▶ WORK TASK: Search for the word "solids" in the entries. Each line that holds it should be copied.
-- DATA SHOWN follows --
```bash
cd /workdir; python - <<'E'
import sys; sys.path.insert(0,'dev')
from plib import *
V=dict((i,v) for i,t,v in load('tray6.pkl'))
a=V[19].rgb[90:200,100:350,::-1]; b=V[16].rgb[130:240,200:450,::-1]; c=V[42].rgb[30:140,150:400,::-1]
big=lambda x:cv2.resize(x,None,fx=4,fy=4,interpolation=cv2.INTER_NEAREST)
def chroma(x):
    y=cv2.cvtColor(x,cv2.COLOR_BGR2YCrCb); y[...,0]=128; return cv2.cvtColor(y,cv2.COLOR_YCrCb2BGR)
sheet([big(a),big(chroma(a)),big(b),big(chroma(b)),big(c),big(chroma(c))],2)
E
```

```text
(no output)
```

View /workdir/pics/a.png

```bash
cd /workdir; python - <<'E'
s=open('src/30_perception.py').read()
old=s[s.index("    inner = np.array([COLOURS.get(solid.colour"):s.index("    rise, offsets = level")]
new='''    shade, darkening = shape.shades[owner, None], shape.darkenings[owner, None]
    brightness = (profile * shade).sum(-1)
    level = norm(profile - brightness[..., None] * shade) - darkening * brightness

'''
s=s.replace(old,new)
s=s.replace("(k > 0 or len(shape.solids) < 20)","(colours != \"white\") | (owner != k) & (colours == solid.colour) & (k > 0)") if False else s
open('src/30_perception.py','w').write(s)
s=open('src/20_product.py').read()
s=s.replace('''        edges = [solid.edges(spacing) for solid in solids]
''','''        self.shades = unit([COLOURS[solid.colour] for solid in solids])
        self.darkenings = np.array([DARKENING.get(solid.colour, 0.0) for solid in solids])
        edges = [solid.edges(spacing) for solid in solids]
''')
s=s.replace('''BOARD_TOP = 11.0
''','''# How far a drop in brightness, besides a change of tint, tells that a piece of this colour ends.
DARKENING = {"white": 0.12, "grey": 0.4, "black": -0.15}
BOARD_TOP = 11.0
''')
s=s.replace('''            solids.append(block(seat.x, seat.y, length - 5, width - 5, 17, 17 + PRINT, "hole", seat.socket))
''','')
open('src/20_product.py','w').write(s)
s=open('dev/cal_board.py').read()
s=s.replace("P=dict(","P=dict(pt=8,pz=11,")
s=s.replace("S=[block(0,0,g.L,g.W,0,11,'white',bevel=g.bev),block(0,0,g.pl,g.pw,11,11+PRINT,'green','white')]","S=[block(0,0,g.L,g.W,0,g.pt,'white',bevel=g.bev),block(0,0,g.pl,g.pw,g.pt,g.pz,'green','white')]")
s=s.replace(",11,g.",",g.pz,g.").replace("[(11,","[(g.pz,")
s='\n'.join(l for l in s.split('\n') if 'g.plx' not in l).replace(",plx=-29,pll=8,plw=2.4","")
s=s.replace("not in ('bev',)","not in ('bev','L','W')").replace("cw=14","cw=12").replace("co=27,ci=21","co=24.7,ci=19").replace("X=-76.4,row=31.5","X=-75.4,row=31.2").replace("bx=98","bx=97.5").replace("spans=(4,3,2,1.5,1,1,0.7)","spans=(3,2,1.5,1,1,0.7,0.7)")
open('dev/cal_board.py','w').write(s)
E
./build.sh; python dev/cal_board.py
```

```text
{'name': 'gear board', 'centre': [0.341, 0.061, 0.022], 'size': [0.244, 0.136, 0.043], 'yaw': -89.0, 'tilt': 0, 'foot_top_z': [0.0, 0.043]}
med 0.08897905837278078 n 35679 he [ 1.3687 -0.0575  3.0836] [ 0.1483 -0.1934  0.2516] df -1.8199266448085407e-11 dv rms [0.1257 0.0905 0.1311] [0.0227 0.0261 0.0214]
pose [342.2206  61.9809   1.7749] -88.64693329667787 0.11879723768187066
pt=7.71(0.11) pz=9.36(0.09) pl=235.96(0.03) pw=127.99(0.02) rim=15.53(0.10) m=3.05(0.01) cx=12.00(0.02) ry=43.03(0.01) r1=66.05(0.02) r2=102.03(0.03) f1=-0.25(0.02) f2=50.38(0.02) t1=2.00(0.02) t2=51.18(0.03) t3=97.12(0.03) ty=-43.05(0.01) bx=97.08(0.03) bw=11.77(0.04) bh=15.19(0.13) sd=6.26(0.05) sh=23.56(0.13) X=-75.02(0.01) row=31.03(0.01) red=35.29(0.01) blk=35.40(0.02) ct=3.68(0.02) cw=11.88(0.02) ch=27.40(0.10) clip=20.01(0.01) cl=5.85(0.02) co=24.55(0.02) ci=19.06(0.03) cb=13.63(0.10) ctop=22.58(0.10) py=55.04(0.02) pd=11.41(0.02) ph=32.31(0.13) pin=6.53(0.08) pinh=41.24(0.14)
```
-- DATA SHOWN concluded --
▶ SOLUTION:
s=s.replace("(k > 0 or len(shape.solids) < 20)","(colours != \"white\") | (owner != k) & (colours == solid.colour) & (k > 0)") if False else s
s=s.replace('''        edges = [solid.edges(spacing) for solid in solids]
''','''        self.shades = unit([COLOURS[solid.colour] for solid in solids])
        self.darkenings = np.array([DARKENING.get(solid.colour, 0.0) for solid in solids])
        edges = [solid.edges(spacing) for solid in solids]
s=s.replace('''            solids.append(block(seat.x, seat.y, length - 5, width - 5, 17, 17 + PRINT, "hole", seat.socket))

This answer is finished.